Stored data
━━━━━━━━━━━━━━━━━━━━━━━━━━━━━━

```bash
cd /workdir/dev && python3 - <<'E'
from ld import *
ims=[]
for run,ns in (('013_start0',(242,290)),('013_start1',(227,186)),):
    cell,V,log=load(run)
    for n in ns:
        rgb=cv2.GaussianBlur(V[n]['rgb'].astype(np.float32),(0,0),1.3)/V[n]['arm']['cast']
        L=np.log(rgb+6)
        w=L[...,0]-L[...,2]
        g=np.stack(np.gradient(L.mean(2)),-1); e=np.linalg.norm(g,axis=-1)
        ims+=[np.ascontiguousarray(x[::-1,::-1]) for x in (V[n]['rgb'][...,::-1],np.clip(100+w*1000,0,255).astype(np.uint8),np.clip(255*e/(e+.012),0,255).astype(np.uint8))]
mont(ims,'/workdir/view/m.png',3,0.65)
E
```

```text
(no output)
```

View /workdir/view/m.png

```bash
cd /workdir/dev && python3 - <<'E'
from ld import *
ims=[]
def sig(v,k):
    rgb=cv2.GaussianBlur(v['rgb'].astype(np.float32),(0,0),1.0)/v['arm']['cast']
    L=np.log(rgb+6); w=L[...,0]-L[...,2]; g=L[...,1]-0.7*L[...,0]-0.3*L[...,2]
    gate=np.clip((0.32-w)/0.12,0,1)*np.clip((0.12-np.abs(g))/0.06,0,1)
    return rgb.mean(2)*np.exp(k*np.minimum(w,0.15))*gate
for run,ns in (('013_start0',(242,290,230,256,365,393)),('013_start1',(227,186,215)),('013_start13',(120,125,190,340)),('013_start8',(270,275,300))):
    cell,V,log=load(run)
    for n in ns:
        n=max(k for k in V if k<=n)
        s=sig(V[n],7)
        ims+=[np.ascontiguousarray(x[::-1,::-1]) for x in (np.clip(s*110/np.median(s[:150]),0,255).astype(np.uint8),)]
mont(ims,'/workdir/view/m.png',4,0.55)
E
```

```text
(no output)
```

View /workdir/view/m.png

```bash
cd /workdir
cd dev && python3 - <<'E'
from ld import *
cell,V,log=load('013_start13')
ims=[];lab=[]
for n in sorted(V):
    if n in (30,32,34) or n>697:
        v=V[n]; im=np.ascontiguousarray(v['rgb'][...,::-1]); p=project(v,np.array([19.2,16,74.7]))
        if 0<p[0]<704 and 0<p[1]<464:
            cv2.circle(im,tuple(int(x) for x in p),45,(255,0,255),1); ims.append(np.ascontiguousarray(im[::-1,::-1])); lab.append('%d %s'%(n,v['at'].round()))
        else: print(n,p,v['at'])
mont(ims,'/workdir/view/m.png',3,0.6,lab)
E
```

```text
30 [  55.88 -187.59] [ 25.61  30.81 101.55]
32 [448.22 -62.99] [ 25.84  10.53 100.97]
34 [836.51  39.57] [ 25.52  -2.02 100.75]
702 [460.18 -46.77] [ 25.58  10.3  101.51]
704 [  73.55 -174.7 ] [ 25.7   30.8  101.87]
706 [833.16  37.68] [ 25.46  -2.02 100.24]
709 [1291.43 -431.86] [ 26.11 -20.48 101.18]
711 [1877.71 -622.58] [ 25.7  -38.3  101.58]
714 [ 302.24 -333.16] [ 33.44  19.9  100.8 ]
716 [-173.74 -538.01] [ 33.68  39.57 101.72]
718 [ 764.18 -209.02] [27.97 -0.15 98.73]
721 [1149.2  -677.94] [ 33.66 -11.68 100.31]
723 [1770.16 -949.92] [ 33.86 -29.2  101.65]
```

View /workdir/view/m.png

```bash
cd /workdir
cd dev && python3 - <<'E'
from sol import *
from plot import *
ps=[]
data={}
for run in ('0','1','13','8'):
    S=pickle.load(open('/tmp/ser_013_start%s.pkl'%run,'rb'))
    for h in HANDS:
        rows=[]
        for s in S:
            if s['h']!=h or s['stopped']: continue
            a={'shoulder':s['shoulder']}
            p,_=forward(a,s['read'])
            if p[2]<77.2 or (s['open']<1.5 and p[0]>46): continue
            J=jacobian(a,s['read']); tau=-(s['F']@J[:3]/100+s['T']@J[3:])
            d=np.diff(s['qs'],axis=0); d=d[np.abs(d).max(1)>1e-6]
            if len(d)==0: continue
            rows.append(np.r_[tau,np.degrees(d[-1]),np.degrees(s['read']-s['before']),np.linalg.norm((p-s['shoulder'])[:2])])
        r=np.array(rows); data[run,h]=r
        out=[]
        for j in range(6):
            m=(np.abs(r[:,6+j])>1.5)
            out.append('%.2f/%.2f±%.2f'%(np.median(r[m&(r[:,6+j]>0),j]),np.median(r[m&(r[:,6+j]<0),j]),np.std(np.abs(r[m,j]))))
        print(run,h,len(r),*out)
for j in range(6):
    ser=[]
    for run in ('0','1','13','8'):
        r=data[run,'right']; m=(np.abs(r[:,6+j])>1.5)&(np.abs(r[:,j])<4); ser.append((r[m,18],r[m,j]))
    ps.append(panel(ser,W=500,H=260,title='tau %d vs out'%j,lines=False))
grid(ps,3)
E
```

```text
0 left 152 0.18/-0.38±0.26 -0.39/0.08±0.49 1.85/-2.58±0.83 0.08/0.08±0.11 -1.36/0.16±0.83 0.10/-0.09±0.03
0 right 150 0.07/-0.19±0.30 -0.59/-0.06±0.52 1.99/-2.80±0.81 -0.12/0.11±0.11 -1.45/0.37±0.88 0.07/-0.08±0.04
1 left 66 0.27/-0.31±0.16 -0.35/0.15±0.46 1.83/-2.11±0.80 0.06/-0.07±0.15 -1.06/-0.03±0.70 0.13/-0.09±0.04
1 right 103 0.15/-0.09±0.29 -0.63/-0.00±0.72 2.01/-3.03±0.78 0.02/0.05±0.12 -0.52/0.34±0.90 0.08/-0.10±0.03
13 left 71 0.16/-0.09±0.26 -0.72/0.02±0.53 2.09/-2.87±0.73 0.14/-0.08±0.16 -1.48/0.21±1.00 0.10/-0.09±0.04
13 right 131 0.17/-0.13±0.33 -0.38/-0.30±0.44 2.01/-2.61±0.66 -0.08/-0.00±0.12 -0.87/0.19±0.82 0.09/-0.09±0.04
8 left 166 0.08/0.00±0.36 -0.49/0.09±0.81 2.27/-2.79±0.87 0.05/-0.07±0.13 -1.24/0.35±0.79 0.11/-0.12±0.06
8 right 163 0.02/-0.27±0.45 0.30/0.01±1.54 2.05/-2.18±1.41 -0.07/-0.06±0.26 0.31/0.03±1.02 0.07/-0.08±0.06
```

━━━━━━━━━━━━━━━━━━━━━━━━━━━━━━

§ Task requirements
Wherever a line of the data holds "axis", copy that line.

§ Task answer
        g=np.stack(np.gradient(L.mean(2)),-1); e=np.linalg.norm(g,axis=-1)
            d=np.diff(s['qs'],axis=0); d=d[np.abs(d).max(1)>1e-6]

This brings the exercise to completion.